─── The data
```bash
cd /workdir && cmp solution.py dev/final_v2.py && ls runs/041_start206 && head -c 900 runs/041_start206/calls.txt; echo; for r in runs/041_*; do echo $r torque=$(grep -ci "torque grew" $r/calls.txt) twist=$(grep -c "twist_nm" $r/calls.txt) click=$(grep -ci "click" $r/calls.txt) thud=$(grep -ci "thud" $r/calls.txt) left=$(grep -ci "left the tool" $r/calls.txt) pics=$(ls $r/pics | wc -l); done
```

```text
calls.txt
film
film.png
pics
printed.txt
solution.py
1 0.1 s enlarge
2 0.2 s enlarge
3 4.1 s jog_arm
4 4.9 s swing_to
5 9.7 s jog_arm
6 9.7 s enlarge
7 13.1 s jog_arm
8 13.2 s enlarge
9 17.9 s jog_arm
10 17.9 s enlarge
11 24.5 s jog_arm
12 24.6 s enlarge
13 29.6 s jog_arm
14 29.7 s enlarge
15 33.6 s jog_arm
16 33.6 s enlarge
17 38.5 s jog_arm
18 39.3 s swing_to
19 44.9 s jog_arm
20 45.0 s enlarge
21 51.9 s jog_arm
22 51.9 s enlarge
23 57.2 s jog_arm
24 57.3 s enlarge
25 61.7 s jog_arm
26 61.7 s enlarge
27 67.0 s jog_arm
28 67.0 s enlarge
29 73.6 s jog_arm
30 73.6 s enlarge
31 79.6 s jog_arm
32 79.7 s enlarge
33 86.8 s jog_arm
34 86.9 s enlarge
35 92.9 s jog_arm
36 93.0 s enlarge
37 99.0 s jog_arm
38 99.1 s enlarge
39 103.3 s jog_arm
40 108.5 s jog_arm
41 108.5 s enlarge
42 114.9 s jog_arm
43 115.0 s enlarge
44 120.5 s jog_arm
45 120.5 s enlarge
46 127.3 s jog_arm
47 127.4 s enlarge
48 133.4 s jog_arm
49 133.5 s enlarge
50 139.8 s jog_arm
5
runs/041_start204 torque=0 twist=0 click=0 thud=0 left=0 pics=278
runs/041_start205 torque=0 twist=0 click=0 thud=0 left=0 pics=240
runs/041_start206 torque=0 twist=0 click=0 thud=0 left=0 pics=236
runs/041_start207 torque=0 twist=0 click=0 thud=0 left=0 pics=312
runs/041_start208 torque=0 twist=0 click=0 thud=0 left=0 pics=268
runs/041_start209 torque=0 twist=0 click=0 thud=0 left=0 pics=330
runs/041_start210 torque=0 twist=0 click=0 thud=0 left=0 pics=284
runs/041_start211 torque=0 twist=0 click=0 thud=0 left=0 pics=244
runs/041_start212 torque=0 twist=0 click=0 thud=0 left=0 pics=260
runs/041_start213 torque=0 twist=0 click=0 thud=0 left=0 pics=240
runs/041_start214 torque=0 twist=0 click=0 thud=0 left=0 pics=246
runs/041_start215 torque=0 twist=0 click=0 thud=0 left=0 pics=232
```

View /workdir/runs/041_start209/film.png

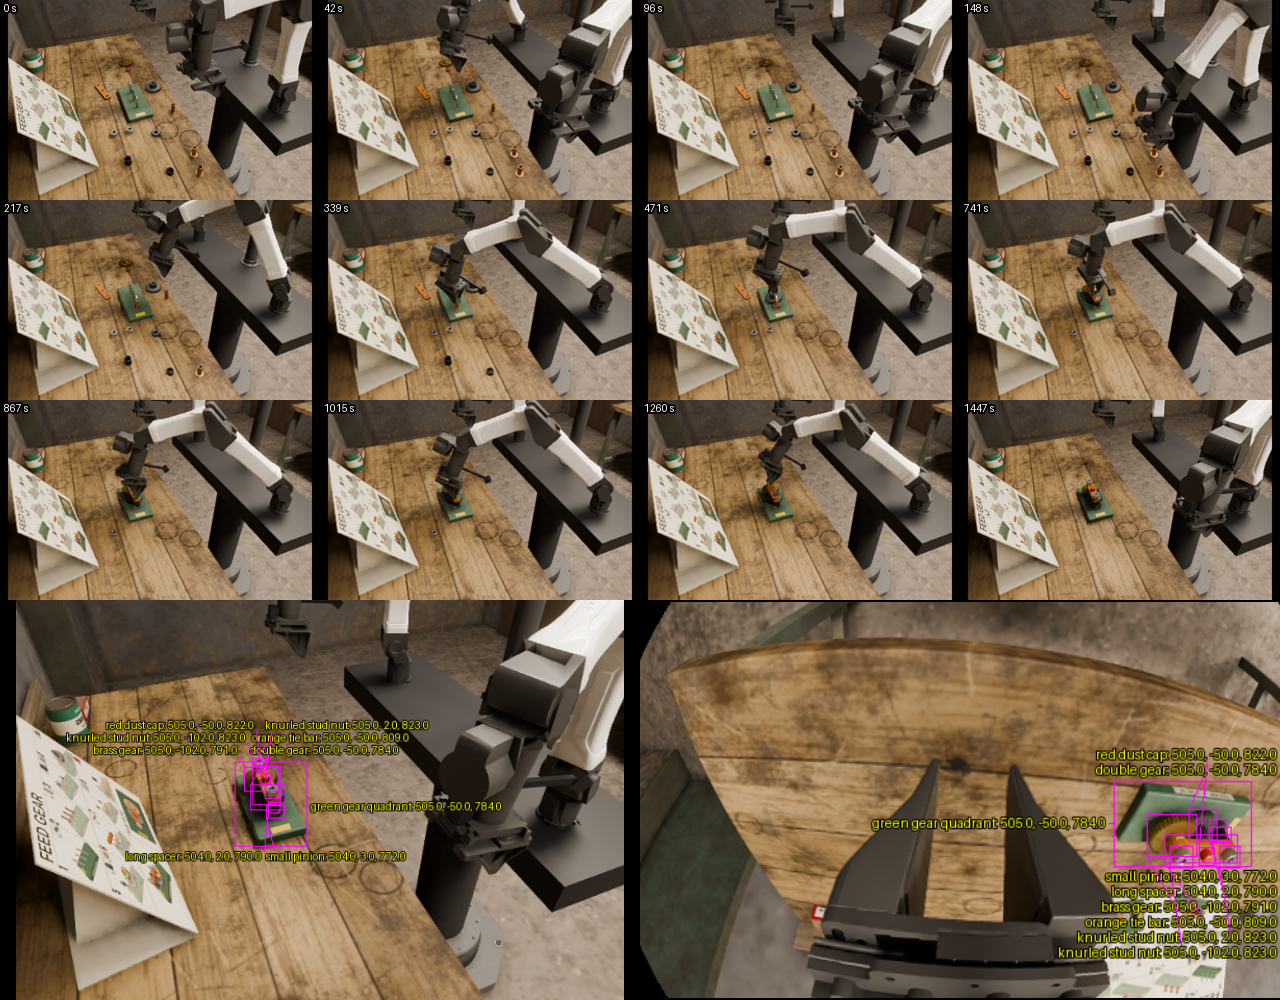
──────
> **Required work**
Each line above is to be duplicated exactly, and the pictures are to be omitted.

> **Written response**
```bash
cd /workdir && cmp solution.py dev/final_v2.py && ls runs/041_start206 && head -c 900 runs/041_start206/calls.txt; echo; for r in runs/041_*; do echo $r torque=$(grep -ci "torque grew" $r/calls.txt) twist=$(grep -c "twist_nm" $r/calls.txt) click=$(grep -ci "click" $r/calls.txt) thud=$(grep -ci "thud" $r/calls.txt) left=$(grep -ci "left the tool" $r/calls.txt) pics=$(ls $r/pics | wc -l); done
```

```text
calls.txt
film
film.png
pics
printed.txt
solution.py
1 0.1 s enlarge
2 0.2 s enlarge
3 4.1 s jog_arm
4 4.9 s swing_to
5 9.7 s jog_arm
6 9.7 s enlarge
7 13.1 s jog_arm
8 13.2 s enlarge
9 17.9 s jog_arm
10 17.9 s enlarge
11 24.5 s jog_arm
12 24.6 s enlarge
13 29.6 s jog_arm
14 29.7 s enlarge
15 33.6 s jog_arm
16 33.6 s enlarge
17 38.5 s jog_arm
18 39.3 s swing_to
19 44.9 s jog_arm
20 45.0 s enlarge
21 51.9 s jog_arm
22 51.9 s enlarge
23 57.2 s jog_arm
24 57.3 s enlarge
25 61.7 s jog_arm
26 61.7 s enlarge
27 67.0 s jog_arm
28 67.0 s enlarge
29 73.6 s jog_arm
30 73.6 s enlarge
31 79.6 s jog_arm
32 79.7 s enlarge
33 86.8 s jog_arm
34 86.9 s enlarge
35 92.9 s jog_arm
36 93.0 s enlarge
37 99.0 s jog_arm
38 99.1 s enlarge
39 103.3 s jog_arm
40 108.5 s jog_arm
41 108.5 s enlarge
42 114.9 s jog_arm
43 115.0 s enlarge
44 120.5 s jog_arm
45 120.5 s enlarge
46 127.3 s jog_arm
47 127.4 s enlarge
48 133.4 s jog_arm
49 133.5 s enlarge
50 139.8 s jog_arm
5
runs/041_start204 torque=0 twist=0 click=0 thud=0 left=0 pics=278
runs/041_start205 torque=0 twist=0 click=0 thud=0 left=0 pics=240
runs/041_start206 torque=0 twist=0 click=0 thud=0 left=0 pics=236
runs/041_start207 torque=0 twist=0 click=0 thud=0 left=0 pics=312
runs/041_start208 torque=0 twist=0 click=0 thud=0 left=0 pics=268
runs/041_start209 torque=0 twist=0 click=0 thud=0 left=0 pics=330
runs/041_start210 torque=0 twist=0 click=0 thud=0 left=0 pics=284
runs/041_start211 torque=0 twist=0 click=0 thud=0 left=0 pics=244
runs/041_start212 torque=0 twist=0 click=0 thud=0 left=0 pics=260
runs/041_start213 torque=0 twist=0 click=0 thud=0 left=0 pics=240
runs/041_start214 torque=0 twist=0 click=0 thud=0 left=0 pics=246
runs/041_start215 torque=0 twist=0 click=0 thud=0 left=0 pics=232
```

View /workdir/runs/041_start209/film.png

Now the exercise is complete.